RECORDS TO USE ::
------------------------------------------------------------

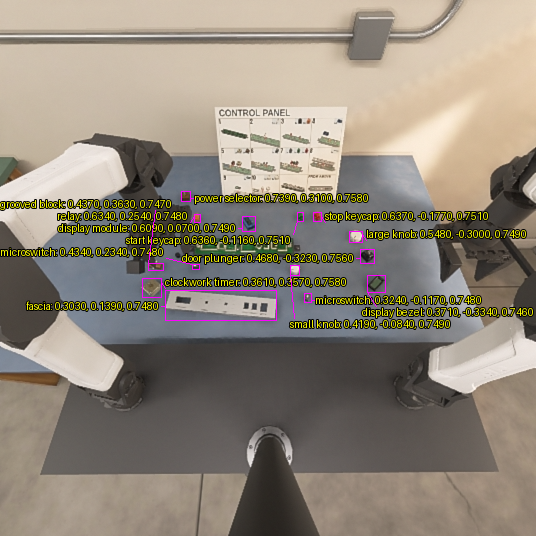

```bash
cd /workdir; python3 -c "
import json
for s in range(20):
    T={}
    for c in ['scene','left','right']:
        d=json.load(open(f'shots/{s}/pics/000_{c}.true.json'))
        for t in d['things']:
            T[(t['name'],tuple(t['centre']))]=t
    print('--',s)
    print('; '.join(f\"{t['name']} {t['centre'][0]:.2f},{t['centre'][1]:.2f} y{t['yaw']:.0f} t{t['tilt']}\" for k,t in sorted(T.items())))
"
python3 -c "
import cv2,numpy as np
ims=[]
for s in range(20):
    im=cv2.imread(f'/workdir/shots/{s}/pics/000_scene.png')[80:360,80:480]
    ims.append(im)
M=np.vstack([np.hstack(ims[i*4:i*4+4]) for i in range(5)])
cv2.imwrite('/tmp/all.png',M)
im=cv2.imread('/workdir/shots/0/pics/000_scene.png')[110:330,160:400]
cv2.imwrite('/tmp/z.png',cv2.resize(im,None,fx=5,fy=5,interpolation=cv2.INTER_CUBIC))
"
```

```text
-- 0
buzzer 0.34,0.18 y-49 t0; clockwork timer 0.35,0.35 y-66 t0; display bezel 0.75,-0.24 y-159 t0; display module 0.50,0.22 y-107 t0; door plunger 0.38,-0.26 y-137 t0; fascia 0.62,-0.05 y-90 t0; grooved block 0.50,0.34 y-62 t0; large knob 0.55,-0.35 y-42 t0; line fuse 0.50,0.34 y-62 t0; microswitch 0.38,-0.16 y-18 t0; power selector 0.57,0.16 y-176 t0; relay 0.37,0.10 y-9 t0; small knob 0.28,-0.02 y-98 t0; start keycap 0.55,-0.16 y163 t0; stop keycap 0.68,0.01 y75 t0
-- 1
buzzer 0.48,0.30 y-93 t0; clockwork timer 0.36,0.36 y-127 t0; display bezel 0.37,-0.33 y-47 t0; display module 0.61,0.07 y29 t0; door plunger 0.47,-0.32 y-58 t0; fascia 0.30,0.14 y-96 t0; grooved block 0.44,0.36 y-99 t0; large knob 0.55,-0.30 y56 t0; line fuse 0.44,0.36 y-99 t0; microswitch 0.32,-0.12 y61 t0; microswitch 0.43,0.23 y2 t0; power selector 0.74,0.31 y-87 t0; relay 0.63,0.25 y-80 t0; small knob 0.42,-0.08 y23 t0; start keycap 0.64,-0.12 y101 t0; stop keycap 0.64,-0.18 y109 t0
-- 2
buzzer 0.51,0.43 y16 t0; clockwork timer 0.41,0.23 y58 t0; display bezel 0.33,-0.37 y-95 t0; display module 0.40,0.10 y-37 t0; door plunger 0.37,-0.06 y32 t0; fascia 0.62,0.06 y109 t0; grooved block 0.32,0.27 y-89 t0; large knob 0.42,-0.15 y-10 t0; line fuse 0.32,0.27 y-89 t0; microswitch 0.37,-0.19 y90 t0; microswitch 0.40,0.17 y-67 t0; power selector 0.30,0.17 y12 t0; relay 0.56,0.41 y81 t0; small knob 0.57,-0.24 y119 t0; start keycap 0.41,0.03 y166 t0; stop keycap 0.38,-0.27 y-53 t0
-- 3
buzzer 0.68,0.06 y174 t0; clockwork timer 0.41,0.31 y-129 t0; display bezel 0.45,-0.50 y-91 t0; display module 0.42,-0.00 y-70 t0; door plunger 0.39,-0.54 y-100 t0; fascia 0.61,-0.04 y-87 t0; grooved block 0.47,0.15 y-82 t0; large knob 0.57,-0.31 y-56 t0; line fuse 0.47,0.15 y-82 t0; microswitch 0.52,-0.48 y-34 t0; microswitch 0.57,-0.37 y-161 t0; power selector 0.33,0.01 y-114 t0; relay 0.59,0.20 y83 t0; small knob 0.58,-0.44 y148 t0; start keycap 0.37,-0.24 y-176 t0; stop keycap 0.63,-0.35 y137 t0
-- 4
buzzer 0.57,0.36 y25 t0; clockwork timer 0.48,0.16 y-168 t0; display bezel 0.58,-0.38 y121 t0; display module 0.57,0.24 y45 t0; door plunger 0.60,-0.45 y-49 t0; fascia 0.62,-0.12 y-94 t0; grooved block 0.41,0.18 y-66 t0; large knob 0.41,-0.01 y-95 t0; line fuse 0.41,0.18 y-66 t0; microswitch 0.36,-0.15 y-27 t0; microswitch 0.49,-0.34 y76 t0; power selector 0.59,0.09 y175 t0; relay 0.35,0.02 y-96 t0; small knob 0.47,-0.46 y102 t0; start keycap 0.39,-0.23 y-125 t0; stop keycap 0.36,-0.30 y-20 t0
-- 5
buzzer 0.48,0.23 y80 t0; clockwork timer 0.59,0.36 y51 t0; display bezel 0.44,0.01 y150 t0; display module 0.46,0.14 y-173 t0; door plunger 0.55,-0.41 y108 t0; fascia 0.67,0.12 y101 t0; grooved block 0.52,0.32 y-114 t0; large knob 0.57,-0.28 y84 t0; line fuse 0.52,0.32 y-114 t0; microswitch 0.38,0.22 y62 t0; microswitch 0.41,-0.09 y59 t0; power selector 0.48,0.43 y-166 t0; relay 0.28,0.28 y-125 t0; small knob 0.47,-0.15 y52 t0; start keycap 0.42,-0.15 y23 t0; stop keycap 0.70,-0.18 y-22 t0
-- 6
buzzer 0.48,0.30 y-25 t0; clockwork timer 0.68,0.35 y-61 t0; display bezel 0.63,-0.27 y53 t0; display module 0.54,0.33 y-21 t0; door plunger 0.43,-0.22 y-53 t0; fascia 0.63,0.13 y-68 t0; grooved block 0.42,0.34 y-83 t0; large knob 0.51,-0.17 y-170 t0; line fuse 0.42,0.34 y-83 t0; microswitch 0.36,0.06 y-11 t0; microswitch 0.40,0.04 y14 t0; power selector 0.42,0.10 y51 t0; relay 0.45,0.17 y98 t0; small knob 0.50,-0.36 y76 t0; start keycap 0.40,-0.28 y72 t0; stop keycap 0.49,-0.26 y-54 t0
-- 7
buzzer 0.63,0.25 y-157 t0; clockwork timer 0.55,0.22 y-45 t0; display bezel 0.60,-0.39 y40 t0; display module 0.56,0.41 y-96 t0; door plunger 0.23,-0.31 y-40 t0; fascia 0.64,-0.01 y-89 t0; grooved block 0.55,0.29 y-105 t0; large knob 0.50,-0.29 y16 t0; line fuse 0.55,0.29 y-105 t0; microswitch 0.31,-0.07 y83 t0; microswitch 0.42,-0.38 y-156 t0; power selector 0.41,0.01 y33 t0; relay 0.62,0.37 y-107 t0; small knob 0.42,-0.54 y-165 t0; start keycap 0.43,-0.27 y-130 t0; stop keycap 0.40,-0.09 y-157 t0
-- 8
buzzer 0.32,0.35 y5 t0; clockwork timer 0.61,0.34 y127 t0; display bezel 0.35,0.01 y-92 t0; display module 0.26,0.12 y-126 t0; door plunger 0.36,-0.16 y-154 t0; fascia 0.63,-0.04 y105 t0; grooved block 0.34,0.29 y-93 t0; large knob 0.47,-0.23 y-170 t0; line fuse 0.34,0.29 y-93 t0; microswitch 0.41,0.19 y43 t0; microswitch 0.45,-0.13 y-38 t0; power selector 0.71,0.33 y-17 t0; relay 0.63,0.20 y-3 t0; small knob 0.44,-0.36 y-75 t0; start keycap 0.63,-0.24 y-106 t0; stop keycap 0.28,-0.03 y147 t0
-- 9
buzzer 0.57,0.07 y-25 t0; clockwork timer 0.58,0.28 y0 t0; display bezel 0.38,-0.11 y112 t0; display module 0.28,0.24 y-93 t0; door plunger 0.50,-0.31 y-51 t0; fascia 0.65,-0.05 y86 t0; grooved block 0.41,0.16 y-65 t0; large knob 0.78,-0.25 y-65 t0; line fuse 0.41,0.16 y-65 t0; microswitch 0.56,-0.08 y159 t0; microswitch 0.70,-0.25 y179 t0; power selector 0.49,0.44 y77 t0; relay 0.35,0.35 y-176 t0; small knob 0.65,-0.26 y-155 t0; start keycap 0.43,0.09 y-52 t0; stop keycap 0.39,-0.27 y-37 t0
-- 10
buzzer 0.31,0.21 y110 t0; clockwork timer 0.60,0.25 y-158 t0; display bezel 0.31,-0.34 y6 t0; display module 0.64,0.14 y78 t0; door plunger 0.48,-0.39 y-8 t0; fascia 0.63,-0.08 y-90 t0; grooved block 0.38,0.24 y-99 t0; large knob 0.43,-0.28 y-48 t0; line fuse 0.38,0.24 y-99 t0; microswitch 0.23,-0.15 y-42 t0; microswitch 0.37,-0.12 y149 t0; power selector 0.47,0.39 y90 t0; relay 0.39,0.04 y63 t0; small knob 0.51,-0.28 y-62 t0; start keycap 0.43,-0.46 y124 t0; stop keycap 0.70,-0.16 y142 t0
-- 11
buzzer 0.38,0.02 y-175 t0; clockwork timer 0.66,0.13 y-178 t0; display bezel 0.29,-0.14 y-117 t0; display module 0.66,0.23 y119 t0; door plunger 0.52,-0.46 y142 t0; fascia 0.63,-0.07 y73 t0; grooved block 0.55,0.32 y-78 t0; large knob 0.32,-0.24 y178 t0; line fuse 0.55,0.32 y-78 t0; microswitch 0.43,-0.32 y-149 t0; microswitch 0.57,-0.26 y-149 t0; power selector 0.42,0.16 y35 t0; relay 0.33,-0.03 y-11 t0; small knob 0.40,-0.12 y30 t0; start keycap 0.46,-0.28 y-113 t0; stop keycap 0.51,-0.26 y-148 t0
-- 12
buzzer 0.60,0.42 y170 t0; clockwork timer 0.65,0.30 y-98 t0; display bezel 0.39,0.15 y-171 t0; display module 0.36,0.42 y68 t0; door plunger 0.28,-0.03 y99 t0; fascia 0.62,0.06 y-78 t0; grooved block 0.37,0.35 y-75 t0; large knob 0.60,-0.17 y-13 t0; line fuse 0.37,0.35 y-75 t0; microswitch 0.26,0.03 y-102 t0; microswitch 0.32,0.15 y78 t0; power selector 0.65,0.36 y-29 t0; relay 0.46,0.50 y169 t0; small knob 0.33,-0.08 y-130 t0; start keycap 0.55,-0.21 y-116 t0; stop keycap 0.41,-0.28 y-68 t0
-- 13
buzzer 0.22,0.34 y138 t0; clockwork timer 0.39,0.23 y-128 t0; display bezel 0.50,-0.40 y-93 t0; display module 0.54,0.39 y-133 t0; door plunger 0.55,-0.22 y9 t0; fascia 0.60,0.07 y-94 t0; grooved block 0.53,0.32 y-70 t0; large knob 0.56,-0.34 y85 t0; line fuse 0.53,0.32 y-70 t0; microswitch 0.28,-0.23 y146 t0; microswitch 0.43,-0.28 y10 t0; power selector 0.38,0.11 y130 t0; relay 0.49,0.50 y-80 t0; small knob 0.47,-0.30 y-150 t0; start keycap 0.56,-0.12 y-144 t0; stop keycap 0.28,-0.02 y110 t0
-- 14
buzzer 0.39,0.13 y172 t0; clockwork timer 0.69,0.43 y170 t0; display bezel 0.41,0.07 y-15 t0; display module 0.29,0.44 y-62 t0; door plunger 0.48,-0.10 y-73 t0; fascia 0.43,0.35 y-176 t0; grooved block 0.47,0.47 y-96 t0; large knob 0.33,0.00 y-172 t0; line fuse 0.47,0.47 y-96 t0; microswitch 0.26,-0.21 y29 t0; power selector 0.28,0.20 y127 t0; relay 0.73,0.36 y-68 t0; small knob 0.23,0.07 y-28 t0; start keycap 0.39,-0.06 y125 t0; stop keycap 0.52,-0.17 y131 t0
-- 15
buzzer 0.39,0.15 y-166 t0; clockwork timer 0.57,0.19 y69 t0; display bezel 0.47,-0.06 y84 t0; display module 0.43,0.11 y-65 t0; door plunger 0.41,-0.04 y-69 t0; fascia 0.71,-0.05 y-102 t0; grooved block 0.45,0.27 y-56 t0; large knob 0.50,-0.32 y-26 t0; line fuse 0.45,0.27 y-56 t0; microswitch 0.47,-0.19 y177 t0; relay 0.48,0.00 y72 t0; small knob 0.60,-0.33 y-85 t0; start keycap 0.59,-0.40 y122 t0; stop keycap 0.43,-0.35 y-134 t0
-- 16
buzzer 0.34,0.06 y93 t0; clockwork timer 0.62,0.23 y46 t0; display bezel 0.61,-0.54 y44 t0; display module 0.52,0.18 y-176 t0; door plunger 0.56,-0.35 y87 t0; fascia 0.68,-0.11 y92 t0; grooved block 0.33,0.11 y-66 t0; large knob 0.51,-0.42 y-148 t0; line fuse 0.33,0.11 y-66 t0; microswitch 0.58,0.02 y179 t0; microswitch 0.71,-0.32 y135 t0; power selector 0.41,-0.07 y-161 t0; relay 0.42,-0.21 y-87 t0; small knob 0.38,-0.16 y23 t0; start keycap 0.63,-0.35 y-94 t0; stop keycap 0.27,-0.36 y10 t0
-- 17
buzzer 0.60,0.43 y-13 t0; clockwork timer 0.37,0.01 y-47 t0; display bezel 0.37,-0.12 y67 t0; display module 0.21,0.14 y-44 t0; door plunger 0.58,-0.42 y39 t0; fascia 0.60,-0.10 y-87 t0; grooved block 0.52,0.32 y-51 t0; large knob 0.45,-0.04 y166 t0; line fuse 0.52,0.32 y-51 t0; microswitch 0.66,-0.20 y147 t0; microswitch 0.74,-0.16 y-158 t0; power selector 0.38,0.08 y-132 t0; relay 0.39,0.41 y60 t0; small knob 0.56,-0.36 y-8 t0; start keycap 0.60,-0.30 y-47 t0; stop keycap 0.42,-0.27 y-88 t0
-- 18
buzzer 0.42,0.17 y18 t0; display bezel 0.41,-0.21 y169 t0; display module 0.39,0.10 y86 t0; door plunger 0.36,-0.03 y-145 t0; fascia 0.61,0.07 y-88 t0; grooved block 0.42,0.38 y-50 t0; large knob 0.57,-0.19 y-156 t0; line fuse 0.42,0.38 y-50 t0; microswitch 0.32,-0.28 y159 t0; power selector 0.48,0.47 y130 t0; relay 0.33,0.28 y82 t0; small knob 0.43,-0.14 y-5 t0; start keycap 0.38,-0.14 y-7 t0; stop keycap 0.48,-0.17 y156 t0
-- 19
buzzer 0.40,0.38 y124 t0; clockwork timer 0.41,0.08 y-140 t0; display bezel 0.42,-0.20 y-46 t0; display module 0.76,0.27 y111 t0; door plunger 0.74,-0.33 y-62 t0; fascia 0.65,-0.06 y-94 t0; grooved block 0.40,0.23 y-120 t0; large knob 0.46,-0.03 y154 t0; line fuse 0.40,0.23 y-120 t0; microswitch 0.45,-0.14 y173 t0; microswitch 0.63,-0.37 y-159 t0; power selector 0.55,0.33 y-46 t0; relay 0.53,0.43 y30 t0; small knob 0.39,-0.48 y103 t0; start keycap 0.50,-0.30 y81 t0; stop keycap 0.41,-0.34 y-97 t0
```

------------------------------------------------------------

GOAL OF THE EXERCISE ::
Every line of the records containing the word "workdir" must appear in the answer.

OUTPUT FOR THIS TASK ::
cd /workdir; python3 -c "
    im=cv2.imread(f'/workdir/shots/{s}/pics/000_scene.png')[80:360,80:480]
im=cv2.imread('/workdir/shots/0/pics/000_scene.png')[110:330,160:400]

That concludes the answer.